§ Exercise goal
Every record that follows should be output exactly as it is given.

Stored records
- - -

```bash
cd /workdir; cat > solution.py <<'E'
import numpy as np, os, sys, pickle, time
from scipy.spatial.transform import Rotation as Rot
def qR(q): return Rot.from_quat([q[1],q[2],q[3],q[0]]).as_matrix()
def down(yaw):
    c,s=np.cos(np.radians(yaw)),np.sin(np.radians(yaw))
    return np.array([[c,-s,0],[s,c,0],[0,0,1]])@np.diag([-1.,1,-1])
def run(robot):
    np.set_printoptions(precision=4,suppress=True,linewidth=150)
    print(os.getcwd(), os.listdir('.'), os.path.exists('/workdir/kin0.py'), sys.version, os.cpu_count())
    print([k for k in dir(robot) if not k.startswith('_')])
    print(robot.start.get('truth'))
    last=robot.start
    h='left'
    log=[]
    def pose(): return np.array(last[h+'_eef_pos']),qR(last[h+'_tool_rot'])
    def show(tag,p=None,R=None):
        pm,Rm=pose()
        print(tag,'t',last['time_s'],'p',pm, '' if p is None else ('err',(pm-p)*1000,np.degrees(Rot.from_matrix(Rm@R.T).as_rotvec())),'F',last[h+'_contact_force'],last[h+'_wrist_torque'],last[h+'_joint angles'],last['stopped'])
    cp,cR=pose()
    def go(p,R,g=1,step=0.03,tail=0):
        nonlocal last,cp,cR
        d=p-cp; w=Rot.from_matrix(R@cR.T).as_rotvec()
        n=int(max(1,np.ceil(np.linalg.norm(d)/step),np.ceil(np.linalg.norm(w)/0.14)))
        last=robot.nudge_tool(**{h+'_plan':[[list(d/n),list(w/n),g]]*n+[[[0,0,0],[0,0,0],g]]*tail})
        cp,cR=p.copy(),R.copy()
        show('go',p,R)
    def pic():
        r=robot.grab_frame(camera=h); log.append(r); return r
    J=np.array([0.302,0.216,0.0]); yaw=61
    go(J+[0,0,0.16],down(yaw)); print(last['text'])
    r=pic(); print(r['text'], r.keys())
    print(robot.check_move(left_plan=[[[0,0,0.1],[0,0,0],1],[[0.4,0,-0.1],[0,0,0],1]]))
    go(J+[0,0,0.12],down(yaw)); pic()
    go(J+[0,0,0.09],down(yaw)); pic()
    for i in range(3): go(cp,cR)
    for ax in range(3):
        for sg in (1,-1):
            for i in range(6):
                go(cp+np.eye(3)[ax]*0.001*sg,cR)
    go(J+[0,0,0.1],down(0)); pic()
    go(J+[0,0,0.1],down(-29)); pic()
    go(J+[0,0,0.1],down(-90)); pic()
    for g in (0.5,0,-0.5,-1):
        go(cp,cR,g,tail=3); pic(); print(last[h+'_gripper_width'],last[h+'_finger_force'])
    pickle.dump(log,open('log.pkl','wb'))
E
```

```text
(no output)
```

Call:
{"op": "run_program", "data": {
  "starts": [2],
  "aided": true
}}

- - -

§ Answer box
```bash
cd /workdir; cat > solution.py <<'E'
import numpy as np, os, sys, pickle, time
from scipy.spatial.transform import Rotation as Rot
def qR(q): return Rot.from_quat([q[1],q[2],q[3],q[0]]).as_matrix()
def down(yaw):
    c,s=np.cos(np.radians(yaw)),np.sin(np.radians(yaw))
    return np.array([[c,-s,0],[s,c,0],[0,0,1]])@np.diag([-1.,1,-1])
def run(robot):
    np.set_printoptions(precision=4,suppress=True,linewidth=150)
    print(os.getcwd(), os.listdir('.'), os.path.exists('/workdir/kin0.py'), sys.version, os.cpu_count())
    print([k for k in dir(robot) if not k.startswith('_')])
    print(robot.start.get('truth'))
    last=robot.start
    h='left'
    log=[]
    def pose(): return np.array(last[h+'_eef_pos']),qR(last[h+'_tool_rot'])
    def show(tag,p=None,R=None):
        pm,Rm=pose()
        print(tag,'t',last['time_s'],'p',pm, '' if p is None else ('err',(pm-p)*1000,np.degrees(Rot.from_matrix(Rm@R.T).as_rotvec())),'F',last[h+'_contact_force'],last[h+'_wrist_torque'],last[h+'_joint angles'],last['stopped'])
    cp,cR=pose()
    def go(p,R,g=1,step=0.03,tail=0):
        nonlocal last,cp,cR
        d=p-cp; w=Rot.from_matrix(R@cR.T).as_rotvec()
        n=int(max(1,np.ceil(np.linalg.norm(d)/step),np.ceil(np.linalg.norm(w)/0.14)))
        last=robot.nudge_tool(**{h+'_plan':[[list(d/n),list(w/n),g]]*n+[[[0,0,0],[0,0,0],g]]*tail})
        cp,cR=p.copy(),R.copy()
        show('go',p,R)
    def pic():
        r=robot.grab_frame(camera=h); log.append(r); return r
    J=np.array([0.302,0.216,0.0]); yaw=61
    go(J+[0,0,0.16],down(yaw)); print(last['text'])
    r=pic(); print(r['text'], r.keys())
    print(robot.check_move(left_plan=[[[0,0,0.1],[0,0,0],1],[[0.4,0,-0.1],[0,0,0],1]]))
    go(J+[0,0,0.12],down(yaw)); pic()
    go(J+[0,0,0.09],down(yaw)); pic()
    for i in range(3): go(cp,cR)
    for ax in range(3):
        for sg in (1,-1):
            for i in range(6):
                go(cp+np.eye(3)[ax]*0.001*sg,cR)
    go(J+[0,0,0.1],down(0)); pic()
    go(J+[0,0,0.1],down(-29)); pic()
    go(J+[0,0,0.1],down(-90)); pic()
    for g in (0.5,0,-0.5,-1):
        go(cp,cR,g,tail=3); pic(); print(last[h+'_gripper_width'],last[h+'_finger_force'])
    pickle.dump(log,open('log.pkl','wb'))
E
```

```text
(no output)
```

Call:
{"op": "run_program", "data": {
  "starts": [2],
  "aided": true
}}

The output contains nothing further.